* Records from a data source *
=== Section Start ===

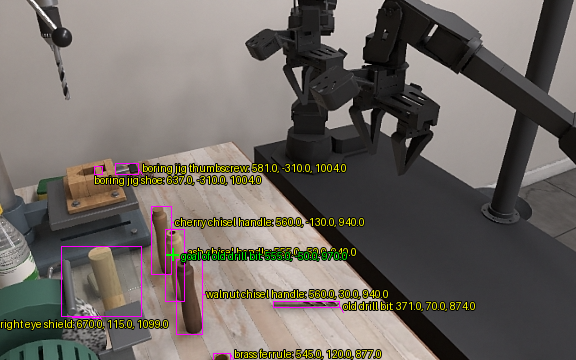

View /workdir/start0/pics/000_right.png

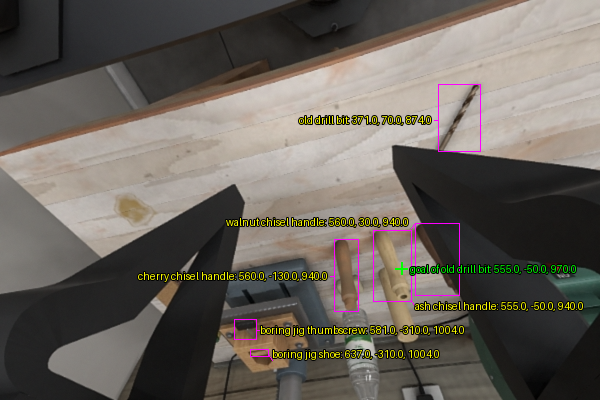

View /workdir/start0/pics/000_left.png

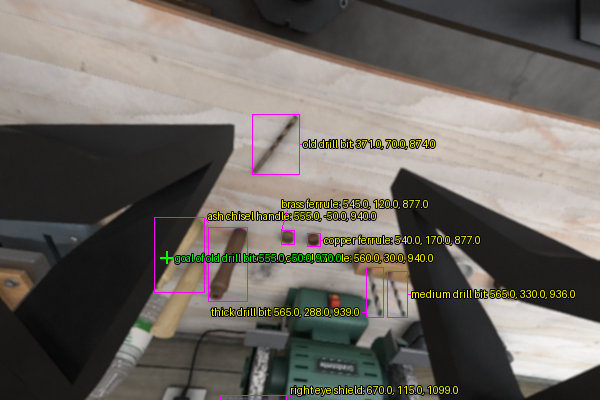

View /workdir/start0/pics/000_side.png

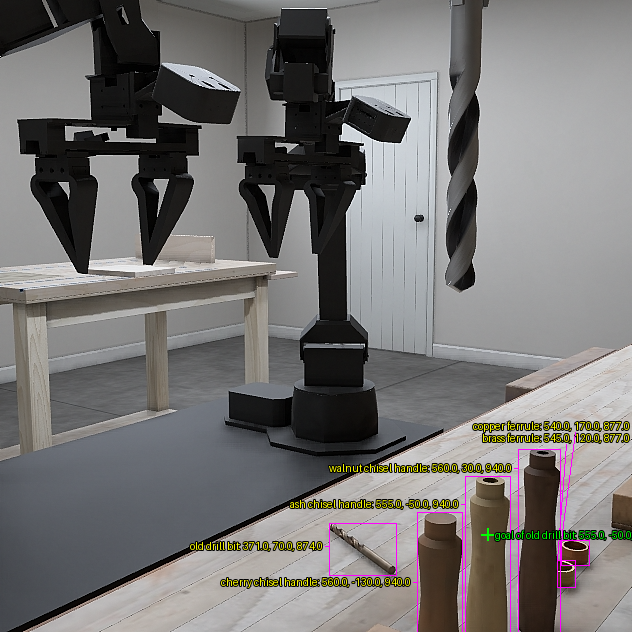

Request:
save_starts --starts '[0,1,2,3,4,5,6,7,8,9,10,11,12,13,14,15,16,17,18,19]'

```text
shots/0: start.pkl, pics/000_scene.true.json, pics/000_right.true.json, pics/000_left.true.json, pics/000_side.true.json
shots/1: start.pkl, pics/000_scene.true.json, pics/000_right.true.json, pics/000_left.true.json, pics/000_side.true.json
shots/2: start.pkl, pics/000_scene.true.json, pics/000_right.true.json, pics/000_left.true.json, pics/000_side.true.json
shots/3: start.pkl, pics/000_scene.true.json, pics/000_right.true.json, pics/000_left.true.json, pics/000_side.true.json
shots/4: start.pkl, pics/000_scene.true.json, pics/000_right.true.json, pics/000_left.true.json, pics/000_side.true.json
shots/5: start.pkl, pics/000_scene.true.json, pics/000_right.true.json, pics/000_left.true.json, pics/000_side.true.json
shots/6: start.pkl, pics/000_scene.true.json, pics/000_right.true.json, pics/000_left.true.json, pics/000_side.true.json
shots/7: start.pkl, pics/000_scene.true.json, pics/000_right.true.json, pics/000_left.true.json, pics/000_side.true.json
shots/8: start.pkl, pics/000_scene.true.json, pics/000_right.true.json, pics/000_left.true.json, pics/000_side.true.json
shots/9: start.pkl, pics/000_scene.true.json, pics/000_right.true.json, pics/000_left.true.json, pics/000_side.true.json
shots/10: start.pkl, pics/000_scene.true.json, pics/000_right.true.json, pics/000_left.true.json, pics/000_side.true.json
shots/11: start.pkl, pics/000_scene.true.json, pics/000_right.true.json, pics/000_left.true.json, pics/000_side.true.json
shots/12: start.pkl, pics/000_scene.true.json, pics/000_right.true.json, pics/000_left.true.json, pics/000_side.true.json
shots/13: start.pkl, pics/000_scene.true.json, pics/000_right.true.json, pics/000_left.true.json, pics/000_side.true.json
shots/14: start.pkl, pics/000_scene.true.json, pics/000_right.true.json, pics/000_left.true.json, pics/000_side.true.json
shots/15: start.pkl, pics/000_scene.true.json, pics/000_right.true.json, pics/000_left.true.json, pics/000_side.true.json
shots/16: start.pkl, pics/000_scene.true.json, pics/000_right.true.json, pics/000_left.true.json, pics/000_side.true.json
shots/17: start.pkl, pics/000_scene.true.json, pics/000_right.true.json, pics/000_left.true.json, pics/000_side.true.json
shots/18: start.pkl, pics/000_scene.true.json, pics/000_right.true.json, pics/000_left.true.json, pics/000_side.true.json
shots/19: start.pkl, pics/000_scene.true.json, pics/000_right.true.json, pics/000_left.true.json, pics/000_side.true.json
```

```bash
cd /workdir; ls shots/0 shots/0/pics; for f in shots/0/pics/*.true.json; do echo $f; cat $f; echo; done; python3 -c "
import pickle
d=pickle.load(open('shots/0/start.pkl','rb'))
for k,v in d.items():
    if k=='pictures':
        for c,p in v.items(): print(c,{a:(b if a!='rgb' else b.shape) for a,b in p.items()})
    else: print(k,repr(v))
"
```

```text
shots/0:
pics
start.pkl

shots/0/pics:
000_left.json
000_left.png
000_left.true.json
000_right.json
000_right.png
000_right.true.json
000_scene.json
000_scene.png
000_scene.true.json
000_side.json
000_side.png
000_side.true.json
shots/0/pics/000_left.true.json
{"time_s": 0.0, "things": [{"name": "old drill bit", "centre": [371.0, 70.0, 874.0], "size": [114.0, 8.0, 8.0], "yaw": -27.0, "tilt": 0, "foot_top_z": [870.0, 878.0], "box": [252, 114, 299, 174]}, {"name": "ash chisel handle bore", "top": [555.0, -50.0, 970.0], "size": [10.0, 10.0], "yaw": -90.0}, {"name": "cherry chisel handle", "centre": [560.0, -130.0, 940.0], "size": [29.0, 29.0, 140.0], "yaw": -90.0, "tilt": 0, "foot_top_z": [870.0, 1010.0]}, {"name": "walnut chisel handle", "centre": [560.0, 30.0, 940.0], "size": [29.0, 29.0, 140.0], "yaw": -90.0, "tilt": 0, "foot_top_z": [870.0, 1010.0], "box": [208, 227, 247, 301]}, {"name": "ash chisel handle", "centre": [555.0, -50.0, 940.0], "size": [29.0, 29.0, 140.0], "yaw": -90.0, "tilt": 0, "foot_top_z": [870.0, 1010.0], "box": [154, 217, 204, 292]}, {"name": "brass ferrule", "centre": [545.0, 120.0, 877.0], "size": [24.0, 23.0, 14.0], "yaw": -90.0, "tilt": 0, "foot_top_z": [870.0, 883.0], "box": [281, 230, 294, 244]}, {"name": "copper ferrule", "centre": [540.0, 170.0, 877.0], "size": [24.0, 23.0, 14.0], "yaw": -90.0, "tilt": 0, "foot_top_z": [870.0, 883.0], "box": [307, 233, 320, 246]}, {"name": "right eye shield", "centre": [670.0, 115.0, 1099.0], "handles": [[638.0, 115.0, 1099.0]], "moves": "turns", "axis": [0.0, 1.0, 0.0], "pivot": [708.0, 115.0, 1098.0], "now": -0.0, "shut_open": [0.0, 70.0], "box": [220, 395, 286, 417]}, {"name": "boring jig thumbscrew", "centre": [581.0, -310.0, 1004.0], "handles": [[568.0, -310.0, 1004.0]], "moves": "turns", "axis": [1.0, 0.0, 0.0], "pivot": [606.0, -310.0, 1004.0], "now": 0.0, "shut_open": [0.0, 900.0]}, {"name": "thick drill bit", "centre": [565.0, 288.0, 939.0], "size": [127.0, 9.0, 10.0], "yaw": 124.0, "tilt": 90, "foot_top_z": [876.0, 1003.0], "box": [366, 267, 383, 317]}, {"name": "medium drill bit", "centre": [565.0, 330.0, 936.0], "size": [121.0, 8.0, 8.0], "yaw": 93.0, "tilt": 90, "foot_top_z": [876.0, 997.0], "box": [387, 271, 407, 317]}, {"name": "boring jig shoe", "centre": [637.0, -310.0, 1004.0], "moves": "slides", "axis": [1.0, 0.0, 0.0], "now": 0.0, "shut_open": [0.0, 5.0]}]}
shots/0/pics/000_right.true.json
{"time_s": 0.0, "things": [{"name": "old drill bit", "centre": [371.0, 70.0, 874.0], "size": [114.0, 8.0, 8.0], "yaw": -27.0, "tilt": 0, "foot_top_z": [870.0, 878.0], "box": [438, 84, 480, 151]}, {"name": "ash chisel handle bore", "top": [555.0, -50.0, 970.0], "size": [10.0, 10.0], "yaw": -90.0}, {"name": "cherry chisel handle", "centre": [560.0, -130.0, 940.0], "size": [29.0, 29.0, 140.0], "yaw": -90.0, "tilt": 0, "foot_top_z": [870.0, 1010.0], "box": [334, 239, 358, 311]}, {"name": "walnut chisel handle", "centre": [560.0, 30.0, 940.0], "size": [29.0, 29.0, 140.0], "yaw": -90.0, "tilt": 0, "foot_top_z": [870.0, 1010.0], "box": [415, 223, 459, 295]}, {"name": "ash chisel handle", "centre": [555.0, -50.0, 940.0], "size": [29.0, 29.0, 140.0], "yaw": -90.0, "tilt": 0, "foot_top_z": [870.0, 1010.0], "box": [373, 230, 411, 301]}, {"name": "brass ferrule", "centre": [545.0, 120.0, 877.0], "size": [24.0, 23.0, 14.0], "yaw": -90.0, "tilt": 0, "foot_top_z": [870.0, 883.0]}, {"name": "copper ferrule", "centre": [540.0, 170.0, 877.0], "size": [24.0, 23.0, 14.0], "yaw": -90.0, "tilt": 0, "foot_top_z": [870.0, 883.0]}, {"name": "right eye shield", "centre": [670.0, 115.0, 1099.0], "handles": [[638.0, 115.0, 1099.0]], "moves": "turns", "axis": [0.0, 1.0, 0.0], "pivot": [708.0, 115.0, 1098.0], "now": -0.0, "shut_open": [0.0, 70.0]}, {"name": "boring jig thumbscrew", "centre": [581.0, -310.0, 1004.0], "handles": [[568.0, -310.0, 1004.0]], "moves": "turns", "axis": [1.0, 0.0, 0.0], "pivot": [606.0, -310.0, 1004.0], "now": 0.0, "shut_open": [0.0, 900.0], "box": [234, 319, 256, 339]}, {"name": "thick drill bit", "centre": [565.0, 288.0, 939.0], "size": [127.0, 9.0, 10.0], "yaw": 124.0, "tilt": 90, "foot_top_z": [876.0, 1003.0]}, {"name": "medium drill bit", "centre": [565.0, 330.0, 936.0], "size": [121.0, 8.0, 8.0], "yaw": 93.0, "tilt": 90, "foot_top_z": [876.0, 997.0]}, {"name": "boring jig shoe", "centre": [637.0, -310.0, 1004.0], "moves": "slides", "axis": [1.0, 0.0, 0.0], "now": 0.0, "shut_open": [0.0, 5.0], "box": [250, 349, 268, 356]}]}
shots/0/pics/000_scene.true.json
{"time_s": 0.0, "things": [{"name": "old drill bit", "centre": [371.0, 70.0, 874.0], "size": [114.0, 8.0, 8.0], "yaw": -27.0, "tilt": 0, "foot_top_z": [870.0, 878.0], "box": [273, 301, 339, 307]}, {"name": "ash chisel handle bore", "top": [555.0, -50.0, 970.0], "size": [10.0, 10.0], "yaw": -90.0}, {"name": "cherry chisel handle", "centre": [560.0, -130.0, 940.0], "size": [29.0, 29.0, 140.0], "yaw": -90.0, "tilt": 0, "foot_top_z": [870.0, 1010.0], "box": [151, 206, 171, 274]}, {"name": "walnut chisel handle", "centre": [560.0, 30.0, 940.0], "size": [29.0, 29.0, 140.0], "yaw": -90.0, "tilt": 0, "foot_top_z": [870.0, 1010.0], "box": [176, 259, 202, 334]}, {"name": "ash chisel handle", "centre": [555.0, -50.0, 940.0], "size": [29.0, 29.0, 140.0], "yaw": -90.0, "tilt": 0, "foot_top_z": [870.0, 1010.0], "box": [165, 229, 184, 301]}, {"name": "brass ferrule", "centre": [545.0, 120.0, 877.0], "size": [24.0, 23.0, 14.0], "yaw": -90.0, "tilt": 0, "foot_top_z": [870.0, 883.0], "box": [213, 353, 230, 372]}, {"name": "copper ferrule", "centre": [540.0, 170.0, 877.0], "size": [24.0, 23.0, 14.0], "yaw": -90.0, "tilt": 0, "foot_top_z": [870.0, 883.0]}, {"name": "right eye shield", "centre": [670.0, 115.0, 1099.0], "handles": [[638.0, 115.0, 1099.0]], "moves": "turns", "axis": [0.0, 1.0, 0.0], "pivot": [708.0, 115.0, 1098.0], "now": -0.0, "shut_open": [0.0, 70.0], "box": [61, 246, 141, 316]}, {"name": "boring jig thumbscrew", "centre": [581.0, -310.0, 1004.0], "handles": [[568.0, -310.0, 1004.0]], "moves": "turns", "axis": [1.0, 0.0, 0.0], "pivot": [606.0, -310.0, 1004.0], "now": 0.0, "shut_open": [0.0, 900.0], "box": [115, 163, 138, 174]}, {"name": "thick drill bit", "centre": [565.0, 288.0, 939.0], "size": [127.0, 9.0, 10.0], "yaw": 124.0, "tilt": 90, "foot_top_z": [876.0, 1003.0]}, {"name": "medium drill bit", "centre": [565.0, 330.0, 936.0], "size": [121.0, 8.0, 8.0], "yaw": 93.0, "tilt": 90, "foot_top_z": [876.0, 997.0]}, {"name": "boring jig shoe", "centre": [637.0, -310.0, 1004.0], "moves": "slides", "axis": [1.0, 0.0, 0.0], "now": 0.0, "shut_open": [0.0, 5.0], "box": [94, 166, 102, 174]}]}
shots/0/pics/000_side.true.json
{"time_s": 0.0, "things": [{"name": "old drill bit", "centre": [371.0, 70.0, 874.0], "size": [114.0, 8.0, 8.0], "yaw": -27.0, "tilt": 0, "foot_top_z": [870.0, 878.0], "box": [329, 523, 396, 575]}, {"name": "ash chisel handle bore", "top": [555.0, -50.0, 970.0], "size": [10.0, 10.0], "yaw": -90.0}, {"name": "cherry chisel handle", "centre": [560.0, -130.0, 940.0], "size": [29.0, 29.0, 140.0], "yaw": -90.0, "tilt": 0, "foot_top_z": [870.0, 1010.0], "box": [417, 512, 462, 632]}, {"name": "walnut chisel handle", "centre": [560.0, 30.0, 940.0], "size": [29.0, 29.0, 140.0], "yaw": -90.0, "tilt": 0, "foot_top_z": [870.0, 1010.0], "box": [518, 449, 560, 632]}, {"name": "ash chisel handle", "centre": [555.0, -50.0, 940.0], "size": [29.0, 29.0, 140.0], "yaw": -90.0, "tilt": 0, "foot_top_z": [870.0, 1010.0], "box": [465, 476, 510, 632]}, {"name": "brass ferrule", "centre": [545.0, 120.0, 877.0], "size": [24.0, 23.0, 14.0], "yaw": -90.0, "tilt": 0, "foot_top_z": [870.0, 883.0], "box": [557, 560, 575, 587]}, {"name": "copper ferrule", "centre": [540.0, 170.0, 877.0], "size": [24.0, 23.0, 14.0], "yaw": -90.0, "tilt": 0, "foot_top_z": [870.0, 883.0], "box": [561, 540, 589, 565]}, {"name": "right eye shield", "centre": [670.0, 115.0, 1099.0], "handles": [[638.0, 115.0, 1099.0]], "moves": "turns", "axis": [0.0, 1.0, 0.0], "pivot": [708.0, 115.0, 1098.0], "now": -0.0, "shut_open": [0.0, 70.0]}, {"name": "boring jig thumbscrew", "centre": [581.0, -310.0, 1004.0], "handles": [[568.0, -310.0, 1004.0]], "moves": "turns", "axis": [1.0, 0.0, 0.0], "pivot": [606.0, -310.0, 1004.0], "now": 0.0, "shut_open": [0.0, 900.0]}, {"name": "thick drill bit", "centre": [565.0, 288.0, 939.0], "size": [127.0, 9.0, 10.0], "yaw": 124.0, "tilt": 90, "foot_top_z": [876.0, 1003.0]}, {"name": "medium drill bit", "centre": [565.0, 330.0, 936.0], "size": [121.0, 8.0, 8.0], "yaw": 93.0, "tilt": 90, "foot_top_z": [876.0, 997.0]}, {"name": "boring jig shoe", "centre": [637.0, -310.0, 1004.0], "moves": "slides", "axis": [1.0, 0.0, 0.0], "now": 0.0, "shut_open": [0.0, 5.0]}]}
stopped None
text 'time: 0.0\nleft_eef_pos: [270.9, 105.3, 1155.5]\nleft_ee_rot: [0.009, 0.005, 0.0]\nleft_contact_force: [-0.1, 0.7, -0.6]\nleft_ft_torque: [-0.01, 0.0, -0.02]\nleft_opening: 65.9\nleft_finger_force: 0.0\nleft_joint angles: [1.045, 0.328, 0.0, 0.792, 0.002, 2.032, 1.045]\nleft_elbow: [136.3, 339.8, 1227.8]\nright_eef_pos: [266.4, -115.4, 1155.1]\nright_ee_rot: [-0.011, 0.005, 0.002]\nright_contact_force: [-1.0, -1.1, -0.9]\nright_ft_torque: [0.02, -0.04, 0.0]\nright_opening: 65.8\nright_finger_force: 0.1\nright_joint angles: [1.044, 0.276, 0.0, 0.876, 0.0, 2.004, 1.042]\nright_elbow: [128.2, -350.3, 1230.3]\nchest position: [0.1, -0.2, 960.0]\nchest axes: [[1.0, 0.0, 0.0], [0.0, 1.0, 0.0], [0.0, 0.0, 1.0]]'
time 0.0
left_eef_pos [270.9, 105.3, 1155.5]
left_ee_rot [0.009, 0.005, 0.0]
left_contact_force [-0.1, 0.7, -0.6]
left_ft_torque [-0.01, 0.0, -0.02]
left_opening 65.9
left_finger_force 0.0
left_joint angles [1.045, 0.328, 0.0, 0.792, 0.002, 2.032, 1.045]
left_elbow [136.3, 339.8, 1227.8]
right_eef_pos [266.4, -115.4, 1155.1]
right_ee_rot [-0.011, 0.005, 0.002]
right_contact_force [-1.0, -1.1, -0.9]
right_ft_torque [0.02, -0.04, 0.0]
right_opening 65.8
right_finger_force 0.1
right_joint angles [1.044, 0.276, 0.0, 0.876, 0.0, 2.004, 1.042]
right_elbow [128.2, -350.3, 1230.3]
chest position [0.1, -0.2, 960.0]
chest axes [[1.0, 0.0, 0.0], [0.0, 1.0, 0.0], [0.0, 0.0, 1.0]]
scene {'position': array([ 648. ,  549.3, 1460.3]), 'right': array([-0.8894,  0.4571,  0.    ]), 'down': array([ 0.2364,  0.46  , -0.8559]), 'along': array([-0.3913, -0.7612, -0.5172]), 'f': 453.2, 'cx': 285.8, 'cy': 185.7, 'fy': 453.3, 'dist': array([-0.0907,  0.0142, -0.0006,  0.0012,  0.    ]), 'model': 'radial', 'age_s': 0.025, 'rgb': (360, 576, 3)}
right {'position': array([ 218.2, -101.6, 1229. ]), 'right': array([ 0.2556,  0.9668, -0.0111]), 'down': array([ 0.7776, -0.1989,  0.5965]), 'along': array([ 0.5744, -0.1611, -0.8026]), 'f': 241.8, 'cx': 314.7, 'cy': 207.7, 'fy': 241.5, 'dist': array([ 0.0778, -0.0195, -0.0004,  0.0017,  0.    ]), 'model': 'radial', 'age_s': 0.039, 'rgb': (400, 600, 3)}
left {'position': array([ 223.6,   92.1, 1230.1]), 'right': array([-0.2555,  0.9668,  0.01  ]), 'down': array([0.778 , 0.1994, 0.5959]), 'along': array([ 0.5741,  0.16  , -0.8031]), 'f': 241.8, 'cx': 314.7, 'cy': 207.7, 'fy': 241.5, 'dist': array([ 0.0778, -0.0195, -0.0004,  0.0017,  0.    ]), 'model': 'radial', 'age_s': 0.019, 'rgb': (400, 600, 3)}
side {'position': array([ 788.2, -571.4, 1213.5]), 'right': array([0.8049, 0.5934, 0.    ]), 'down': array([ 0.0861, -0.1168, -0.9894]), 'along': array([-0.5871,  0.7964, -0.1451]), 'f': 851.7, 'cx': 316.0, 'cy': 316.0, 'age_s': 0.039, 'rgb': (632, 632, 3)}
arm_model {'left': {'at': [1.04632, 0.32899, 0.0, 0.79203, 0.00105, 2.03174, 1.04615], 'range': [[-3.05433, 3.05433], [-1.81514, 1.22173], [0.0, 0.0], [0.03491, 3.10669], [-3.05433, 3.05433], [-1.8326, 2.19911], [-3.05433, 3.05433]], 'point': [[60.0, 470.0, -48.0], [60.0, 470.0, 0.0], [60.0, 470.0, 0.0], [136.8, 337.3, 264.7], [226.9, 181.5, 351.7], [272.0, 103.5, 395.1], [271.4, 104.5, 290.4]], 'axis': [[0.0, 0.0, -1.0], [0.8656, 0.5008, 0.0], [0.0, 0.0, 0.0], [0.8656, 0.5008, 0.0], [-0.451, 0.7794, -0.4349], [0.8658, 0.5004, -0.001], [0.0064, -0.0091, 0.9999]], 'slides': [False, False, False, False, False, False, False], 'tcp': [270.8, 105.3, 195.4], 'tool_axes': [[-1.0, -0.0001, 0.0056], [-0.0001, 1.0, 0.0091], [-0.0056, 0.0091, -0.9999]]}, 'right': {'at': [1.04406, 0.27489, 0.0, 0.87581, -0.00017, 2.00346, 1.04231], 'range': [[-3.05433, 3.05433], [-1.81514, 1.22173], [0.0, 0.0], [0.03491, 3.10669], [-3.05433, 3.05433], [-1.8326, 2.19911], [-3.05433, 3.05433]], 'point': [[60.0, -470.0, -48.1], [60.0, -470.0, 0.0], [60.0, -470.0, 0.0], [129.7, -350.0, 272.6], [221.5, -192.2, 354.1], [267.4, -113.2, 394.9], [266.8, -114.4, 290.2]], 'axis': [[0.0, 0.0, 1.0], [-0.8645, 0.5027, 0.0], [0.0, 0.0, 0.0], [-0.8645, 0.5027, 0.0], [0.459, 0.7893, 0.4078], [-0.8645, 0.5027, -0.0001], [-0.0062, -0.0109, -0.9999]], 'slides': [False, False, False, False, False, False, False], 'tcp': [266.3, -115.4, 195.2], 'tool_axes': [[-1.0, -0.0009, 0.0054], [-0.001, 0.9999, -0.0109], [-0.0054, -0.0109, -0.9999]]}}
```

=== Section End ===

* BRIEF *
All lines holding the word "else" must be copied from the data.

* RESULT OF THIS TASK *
        for c,p in v.items(): print(c,{a:(b if a!='rgb' else b.shape) for a,b in p.items()})
    else: print(k,repr(v))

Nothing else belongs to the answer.